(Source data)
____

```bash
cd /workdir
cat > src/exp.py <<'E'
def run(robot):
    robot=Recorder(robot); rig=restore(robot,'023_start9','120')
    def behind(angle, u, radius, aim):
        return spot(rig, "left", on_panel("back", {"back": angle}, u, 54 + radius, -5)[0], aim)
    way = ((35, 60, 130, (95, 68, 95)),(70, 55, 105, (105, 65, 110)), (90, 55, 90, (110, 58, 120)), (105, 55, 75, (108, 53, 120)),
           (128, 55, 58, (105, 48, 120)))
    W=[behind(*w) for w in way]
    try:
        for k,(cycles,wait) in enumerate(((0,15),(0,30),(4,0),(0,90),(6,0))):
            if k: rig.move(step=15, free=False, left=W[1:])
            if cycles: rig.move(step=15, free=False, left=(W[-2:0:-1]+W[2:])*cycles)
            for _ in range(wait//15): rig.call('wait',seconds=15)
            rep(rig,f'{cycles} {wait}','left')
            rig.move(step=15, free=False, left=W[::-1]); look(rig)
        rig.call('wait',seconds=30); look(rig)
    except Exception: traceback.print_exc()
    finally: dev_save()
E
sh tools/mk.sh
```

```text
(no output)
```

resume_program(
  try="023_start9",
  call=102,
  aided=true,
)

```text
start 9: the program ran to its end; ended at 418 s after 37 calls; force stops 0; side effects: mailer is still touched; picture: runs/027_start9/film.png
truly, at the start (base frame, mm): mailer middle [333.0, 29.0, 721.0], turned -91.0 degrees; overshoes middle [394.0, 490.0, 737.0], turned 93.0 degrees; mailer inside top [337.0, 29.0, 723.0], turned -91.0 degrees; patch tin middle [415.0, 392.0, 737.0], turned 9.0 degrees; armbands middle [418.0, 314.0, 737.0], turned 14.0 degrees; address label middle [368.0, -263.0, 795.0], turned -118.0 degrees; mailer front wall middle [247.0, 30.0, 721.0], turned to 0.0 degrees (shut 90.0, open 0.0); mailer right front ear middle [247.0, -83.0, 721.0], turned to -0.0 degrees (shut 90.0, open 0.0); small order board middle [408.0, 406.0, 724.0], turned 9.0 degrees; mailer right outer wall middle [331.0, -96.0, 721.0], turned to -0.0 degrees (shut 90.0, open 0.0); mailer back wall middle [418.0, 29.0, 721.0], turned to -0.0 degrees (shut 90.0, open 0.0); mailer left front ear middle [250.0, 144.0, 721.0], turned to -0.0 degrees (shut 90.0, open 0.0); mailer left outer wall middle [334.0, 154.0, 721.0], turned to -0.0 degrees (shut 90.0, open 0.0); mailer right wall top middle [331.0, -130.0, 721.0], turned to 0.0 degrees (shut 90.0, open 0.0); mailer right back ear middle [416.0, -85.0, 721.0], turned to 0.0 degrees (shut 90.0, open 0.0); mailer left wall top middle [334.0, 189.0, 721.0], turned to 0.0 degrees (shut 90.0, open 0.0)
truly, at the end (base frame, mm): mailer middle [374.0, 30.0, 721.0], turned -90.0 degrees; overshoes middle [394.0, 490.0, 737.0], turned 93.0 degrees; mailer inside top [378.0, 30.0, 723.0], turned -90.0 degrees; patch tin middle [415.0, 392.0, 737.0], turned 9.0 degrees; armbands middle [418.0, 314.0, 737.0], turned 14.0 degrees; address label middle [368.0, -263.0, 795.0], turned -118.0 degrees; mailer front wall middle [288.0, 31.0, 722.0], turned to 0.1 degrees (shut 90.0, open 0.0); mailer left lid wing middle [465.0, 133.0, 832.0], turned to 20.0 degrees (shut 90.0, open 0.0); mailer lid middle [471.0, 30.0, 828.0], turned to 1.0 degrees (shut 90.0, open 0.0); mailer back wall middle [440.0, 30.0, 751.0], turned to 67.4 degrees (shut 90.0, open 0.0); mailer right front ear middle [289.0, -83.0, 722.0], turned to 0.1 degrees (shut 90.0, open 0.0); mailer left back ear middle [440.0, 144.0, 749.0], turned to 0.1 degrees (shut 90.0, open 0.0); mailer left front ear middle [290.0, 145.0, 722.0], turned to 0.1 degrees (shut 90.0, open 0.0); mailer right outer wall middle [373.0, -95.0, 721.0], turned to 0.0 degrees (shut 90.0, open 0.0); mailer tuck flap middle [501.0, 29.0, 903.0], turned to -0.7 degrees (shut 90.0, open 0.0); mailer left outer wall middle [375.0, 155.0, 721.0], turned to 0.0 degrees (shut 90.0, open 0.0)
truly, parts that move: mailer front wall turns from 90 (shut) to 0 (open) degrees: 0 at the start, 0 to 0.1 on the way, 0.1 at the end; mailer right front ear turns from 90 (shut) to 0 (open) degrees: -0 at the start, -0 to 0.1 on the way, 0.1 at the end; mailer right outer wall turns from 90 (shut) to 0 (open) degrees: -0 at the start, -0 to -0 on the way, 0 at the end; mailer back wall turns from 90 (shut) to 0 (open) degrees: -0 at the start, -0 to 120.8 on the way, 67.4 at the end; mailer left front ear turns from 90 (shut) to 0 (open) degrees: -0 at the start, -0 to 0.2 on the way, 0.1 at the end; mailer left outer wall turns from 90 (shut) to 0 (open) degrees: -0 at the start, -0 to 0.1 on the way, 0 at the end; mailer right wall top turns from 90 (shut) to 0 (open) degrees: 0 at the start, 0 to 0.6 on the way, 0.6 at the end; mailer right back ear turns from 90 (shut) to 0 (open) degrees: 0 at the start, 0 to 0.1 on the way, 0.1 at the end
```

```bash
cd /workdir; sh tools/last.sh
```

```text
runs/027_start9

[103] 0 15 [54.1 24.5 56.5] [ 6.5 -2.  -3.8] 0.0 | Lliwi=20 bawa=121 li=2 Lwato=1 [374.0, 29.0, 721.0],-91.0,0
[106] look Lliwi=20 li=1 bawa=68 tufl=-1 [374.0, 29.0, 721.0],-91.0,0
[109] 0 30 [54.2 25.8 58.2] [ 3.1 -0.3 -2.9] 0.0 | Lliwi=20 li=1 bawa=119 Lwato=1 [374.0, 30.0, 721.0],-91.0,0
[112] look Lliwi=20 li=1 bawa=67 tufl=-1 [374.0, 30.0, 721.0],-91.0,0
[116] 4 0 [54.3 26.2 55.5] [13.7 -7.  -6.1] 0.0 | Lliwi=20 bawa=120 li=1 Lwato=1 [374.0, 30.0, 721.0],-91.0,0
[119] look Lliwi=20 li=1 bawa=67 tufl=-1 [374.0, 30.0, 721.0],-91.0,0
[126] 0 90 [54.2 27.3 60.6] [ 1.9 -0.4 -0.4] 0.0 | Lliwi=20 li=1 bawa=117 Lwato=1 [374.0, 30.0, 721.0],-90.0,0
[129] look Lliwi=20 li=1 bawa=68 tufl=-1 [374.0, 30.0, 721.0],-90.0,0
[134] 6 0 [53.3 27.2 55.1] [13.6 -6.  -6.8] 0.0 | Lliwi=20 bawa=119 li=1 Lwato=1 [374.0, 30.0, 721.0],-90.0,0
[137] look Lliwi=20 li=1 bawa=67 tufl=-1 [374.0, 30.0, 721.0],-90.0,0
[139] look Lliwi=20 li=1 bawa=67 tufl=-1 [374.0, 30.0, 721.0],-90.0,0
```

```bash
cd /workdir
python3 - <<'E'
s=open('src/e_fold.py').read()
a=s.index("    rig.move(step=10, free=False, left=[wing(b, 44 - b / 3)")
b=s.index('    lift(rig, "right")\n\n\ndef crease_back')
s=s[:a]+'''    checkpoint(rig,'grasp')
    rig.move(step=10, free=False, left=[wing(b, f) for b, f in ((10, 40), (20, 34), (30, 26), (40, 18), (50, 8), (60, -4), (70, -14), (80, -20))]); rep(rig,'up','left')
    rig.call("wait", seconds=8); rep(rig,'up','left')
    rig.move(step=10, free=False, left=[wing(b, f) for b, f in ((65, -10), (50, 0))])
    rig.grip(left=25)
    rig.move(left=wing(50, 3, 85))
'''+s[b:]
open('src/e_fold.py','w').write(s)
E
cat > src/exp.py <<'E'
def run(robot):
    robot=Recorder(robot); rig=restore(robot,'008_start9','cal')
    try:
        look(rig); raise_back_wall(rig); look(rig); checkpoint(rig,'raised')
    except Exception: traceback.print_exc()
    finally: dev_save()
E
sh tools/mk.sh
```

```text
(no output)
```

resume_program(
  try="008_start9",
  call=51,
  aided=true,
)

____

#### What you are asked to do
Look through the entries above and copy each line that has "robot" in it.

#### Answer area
def run(robot):
    robot=Recorder(robot); rig=restore(robot,'023_start9','120')
def run(robot):
    robot=Recorder(robot); rig=restore(robot,'008_start9','cal')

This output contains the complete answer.